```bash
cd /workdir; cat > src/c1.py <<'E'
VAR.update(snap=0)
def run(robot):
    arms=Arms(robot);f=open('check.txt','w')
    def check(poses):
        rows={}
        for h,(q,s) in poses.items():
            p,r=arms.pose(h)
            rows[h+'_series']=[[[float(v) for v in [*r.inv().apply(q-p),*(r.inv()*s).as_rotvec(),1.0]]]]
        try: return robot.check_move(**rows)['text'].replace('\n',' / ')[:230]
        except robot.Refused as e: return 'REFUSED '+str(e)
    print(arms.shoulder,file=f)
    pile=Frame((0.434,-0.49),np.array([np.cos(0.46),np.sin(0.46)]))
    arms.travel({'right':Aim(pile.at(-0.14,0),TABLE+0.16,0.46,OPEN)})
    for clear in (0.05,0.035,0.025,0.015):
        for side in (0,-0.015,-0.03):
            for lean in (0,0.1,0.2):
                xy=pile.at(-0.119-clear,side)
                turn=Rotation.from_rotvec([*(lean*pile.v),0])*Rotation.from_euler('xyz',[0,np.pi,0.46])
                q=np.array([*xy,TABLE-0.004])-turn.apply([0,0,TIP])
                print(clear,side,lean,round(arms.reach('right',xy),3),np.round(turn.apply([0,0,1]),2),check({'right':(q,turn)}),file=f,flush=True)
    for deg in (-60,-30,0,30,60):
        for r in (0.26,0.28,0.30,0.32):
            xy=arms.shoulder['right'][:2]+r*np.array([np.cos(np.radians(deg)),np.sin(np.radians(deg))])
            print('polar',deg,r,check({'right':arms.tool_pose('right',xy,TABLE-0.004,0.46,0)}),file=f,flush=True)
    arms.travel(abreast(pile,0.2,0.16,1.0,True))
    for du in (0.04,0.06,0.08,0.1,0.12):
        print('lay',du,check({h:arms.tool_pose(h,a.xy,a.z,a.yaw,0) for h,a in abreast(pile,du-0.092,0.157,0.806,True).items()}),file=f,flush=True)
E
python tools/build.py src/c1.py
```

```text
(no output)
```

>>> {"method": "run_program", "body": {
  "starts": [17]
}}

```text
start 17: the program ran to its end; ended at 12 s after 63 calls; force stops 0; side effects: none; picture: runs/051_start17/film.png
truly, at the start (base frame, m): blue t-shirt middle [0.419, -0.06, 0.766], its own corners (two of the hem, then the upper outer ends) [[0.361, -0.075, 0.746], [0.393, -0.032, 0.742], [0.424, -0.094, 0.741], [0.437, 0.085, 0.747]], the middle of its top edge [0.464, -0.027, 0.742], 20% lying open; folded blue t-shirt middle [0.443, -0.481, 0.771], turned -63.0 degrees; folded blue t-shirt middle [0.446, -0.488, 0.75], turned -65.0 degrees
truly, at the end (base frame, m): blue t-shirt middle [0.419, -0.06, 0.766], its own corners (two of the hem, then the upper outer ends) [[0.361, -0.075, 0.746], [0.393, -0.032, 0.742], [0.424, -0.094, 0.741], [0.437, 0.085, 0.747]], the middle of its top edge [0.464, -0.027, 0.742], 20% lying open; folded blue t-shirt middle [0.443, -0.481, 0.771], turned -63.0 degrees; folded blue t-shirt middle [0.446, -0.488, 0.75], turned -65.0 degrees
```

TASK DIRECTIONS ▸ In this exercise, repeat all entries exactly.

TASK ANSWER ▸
```bash
cd /workdir; cat > src/c1.py <<'E'
VAR.update(snap=0)
def run(robot):
    arms=Arms(robot);f=open('check.txt','w')
    def check(poses):
        rows={}
        for h,(q,s) in poses.items():
            p,r=arms.pose(h)
            rows[h+'_series']=[[[float(v) for v in [*r.inv().apply(q-p),*(r.inv()*s).as_rotvec(),1.0]]]]
        try: return robot.check_move(**rows)['text'].replace('\n',' / ')[:230]
        except robot.Refused as e: return 'REFUSED '+str(e)
    print(arms.shoulder,file=f)
    pile=Frame((0.434,-0.49),np.array([np.cos(0.46),np.sin(0.46)]))
    arms.travel({'right':Aim(pile.at(-0.14,0),TABLE+0.16,0.46,OPEN)})
    for clear in (0.05,0.035,0.025,0.015):
        for side in (0,-0.015,-0.03):
            for lean in (0,0.1,0.2):
                xy=pile.at(-0.119-clear,side)
                turn=Rotation.from_rotvec([*(lean*pile.v),0])*Rotation.from_euler('xyz',[0,np.pi,0.46])
                q=np.array([*xy,TABLE-0.004])-turn.apply([0,0,TIP])
                print(clear,side,lean,round(arms.reach('right',xy),3),np.round(turn.apply([0,0,1]),2),check({'right':(q,turn)}),file=f,flush=True)
    for deg in (-60,-30,0,30,60):
        for r in (0.26,0.28,0.30,0.32):
            xy=arms.shoulder['right'][:2]+r*np.array([np.cos(np.radians(deg)),np.sin(np.radians(deg))])
            print('polar',deg,r,check({'right':arms.tool_pose('right',xy,TABLE-0.004,0.46,0)}),file=f,flush=True)
    arms.travel(abreast(pile,0.2,0.16,1.0,True))
    for du in (0.04,0.06,0.08,0.1,0.12):
        print('lay',du,check({h:arms.tool_pose(h,a.xy,a.z,a.yaw,0) for h,a in abreast(pile,du-0.092,0.157,0.806,True).items()}),file=f,flush=True)
E
python tools/build.py src/c1.py
```

```text
(no output)
```

>>> {"method": "run_program", "body": {
  "starts": [17]
}}

```text
start 17: the program ran to its end; ended at 12 s after 63 calls; force stops 0; side effects: none; picture: runs/051_start17/film.png
truly, at the start (base frame, m): blue t-shirt middle [0.419, -0.06, 0.766], its own corners (two of the hem, then the upper outer ends) [[0.361, -0.075, 0.746], [0.393, -0.032, 0.742], [0.424, -0.094, 0.741], [0.437, 0.085, 0.747]], the middle of its top edge [0.464, -0.027, 0.742], 20% lying open; folded blue t-shirt middle [0.443, -0.481, 0.771], turned -63.0 degrees; folded blue t-shirt middle [0.446, -0.488, 0.75], turned -65.0 degrees
truly, at the end (base frame, m): blue t-shirt middle [0.419, -0.06, 0.766], its own corners (two of the hem, then the upper outer ends) [[0.361, -0.075, 0.746], [0.393, -0.032, 0.742], [0.424, -0.094, 0.741], [0.437, 0.085, 0.747]], the middle of its top edge [0.464, -0.027, 0.742], 20% lying open; folded blue t-shirt middle [0.443, -0.481, 0.771], turned -63.0 degrees; folded blue t-shirt middle [0.446, -0.488, 0.75], turned -65.0 degrees
```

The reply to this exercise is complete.